While it is a harder, you can get into shape as a vegan.
Yeah I know of many vegans who are in fine shape, but I seem to be quite ill-adapted to the diet. I've always been very thin and fatigued even before I was vegan, and things are getting worse (and yeah I've read all the usual dietary advice and know pretty well what I'm doing with a vegan diet, but I just don't seem to suit it). Should start adding animal fats & proteins back in soon I think.
If you go to "specialty" or "organic" food stores you will probably have more ethically-neutral options.

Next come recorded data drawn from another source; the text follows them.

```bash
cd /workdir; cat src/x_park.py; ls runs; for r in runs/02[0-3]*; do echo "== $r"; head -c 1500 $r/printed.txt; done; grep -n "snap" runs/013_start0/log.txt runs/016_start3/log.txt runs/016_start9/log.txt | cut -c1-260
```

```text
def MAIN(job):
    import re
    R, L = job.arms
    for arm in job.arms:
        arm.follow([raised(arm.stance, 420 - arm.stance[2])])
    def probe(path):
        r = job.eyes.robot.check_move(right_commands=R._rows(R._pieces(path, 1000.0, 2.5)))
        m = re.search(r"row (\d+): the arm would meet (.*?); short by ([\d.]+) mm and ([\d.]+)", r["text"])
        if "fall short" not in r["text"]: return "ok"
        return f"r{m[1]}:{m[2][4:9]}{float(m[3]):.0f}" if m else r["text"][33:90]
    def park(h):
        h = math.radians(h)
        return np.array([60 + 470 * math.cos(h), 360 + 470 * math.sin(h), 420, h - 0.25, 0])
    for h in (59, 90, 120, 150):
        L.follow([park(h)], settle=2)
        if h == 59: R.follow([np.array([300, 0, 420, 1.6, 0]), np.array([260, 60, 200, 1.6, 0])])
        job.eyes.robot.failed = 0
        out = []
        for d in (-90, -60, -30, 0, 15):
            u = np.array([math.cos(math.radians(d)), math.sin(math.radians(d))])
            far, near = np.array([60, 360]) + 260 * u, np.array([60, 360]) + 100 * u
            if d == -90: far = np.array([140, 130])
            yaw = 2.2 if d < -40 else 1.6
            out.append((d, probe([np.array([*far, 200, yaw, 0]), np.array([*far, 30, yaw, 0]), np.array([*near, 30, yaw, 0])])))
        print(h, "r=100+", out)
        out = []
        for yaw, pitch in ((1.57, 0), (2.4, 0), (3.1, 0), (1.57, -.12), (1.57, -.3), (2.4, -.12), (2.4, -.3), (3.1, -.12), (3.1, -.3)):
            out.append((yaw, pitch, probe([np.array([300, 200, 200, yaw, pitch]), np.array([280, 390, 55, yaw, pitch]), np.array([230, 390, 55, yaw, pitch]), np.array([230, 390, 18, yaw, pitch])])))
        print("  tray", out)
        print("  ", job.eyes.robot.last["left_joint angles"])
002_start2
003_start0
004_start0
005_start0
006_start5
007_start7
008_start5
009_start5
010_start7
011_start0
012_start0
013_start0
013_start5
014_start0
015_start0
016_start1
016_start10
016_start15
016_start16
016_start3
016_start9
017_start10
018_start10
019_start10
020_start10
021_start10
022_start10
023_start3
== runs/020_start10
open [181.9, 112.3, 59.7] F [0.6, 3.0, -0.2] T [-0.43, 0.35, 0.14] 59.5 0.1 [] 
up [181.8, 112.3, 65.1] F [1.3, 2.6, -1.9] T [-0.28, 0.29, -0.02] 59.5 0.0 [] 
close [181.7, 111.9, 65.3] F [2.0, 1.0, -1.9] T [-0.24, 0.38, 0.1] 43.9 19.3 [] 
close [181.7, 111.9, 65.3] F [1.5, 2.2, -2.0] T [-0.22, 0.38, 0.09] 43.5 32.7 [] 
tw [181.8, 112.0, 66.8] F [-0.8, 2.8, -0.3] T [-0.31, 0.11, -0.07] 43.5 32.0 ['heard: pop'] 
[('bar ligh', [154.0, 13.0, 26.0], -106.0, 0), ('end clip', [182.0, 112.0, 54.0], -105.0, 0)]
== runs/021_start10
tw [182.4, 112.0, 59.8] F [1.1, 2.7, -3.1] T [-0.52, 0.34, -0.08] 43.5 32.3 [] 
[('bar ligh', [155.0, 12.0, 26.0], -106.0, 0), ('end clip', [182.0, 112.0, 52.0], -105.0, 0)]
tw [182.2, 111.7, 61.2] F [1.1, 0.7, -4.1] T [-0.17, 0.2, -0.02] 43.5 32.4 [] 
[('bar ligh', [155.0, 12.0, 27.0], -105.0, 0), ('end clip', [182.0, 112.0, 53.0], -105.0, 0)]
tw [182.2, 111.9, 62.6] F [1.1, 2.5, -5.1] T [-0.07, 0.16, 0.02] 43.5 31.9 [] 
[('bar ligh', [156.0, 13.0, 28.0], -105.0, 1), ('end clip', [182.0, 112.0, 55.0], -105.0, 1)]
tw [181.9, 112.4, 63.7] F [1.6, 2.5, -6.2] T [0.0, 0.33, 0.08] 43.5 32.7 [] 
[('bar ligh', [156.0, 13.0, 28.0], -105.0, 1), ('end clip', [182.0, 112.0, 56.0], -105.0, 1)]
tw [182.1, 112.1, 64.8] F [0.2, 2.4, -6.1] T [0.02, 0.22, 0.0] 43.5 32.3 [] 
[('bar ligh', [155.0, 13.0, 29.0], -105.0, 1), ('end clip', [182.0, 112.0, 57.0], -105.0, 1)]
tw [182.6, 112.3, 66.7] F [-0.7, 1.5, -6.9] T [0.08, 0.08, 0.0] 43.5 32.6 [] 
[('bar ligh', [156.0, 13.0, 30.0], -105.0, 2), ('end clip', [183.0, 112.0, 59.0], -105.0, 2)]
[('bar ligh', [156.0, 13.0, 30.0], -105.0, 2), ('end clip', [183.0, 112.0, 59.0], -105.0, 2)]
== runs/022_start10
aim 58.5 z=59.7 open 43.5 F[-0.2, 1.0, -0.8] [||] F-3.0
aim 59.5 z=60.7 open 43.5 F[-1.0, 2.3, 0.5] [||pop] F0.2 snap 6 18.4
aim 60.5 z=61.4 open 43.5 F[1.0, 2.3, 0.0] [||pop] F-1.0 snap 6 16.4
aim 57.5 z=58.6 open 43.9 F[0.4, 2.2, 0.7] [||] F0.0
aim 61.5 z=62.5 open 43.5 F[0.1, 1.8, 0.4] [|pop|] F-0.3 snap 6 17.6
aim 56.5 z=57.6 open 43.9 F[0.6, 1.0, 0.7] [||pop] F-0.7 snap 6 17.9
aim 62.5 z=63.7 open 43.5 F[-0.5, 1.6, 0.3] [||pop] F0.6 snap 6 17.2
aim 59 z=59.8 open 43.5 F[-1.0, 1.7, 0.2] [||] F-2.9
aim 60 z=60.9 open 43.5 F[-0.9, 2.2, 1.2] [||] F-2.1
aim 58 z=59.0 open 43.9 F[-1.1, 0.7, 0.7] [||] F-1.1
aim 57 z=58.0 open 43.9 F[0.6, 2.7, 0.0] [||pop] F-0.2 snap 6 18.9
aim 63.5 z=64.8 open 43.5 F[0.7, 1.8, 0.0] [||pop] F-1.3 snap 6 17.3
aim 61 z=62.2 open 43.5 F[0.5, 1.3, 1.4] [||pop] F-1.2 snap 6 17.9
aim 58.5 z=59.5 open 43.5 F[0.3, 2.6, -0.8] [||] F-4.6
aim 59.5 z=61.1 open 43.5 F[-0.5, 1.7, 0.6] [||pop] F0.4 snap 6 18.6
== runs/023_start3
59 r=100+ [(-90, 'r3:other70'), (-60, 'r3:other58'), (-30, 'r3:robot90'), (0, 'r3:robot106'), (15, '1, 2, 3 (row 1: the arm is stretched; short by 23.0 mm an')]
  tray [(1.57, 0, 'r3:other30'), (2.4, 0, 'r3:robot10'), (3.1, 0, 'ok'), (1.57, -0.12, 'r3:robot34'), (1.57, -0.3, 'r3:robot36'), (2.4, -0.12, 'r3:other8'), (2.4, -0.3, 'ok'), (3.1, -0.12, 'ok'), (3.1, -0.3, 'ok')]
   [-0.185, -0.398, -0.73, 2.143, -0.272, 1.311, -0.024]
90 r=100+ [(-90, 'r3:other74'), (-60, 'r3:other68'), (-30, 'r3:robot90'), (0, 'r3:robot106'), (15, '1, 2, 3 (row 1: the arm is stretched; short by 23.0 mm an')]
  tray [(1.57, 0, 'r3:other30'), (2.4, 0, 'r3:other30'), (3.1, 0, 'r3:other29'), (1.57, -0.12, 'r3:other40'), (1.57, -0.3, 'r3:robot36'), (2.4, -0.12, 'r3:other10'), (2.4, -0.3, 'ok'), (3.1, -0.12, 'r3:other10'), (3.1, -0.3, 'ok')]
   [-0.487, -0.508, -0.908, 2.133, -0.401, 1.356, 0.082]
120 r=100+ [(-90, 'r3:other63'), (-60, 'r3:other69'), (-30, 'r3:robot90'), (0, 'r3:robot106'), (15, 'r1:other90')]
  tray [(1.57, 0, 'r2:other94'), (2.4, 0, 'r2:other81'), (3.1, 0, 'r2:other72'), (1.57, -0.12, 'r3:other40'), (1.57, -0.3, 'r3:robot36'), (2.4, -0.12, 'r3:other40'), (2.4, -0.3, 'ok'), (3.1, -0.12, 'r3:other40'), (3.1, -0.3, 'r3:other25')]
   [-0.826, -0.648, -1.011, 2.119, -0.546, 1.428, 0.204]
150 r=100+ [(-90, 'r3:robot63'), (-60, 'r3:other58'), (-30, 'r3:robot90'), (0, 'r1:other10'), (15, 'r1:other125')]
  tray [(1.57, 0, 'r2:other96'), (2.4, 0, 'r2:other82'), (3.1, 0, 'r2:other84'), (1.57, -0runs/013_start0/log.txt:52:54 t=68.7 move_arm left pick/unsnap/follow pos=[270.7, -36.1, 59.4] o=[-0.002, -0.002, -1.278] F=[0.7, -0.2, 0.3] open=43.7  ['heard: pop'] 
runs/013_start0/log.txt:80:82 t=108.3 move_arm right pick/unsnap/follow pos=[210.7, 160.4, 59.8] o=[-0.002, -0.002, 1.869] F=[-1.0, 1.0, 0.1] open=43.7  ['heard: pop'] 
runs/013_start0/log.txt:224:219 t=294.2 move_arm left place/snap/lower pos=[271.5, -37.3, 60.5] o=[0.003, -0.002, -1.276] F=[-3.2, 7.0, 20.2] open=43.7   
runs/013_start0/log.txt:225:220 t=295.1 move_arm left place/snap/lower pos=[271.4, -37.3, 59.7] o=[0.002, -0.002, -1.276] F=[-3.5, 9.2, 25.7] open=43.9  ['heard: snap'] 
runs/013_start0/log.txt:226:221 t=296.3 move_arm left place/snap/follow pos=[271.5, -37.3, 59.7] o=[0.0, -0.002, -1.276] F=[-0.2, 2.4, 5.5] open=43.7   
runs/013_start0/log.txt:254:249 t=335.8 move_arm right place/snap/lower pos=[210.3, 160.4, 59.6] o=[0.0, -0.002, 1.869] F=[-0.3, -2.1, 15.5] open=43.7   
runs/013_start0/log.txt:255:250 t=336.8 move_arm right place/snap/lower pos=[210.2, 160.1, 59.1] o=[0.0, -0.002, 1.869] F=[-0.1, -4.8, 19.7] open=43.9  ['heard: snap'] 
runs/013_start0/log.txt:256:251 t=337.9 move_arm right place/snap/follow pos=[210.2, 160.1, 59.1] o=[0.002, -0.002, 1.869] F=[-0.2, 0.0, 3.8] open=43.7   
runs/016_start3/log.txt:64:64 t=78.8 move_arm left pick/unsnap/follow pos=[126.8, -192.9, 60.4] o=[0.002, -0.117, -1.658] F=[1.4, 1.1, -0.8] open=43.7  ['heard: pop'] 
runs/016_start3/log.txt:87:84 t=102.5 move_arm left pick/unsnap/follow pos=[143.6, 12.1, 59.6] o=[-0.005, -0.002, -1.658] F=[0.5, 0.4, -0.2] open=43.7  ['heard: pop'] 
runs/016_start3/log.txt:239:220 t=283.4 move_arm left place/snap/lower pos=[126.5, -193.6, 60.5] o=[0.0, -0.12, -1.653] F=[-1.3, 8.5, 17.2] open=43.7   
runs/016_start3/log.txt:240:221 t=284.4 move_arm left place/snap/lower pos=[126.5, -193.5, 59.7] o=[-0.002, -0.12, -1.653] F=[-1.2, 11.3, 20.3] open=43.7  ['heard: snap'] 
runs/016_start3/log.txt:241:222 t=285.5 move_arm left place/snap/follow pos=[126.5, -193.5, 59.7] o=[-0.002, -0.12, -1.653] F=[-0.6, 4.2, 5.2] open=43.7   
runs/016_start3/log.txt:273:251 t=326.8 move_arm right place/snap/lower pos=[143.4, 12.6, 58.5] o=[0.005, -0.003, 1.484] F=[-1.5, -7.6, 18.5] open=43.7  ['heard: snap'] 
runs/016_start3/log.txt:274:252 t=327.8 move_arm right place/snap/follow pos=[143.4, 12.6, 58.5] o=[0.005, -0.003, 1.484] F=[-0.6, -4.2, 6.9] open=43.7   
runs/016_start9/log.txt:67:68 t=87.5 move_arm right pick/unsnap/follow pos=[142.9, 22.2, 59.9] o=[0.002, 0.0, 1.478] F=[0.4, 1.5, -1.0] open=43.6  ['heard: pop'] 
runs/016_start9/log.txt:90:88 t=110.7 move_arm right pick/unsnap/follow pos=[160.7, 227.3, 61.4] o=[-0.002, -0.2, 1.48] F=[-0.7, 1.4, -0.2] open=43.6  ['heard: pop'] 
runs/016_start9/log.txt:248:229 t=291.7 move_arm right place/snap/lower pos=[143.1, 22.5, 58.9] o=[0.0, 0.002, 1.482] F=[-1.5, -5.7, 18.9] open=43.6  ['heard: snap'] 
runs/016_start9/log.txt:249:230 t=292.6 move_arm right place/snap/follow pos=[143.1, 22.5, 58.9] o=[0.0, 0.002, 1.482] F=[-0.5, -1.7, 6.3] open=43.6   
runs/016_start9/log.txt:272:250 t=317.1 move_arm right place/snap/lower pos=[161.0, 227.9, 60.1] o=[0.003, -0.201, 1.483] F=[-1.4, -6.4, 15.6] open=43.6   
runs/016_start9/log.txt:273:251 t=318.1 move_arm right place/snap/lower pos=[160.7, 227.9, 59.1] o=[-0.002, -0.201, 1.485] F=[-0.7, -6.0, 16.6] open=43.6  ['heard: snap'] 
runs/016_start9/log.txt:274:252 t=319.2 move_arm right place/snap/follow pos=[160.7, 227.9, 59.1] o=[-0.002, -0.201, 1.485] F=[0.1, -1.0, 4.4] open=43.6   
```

You probably have them in the UK, although I'm not sure if they're called that there.... Hmmm.
We have wholefood stores but those are mostly vegetarian in my experience. Will keep looking.
If you can't find a store that seems to care enough about their food to know where it comes from (scary thought)
Depressingly common here, most non-wholefood stores will look at you very strangely if you ask things like that. Or dither and say 'um, I'll go ask someone' and ask a few people and nobody will know. Sometimes one of them makes a transparent attempt to tell you what you obviously want to hear.
In the US "organic" and "natural" labeling are mostly tricks unfortunately.
'Organic' standards are very weak here. Similar to yours by the sound of things. We also have a 'free range' standard for livestock, which can apparently be met by structures not much better than your average battery farm. I'll be disappointed (but not surprised) if those are the best I can do before the map starts opening up again.
They get a little more room, and technical access to the outside. For instance, chickens are kept locked in with barely much more room than they would have had otherwise
That's the sort of thing yes.
I'm around the Appalachian Mountain region, which means there are a lot of deer up here and someone's shooting them almost every week.
Here in Yorkshire I don't think I've ever seen a wild animal bigger than a fox. I think I have to work on the assumption that I'll be after fish, rabbits and birds mostly when the government goes away and lets me.

karln,
Like Dan said earlier in this thread, the best option in your situation is to look for small scale, local producers of meat and poultry. While it may not be totally organic, it’ll be a lot better than supermarket meat and it will be supporting your “neighbors” and building connections with people in your area that know how to do some useful things like skinning and butchering.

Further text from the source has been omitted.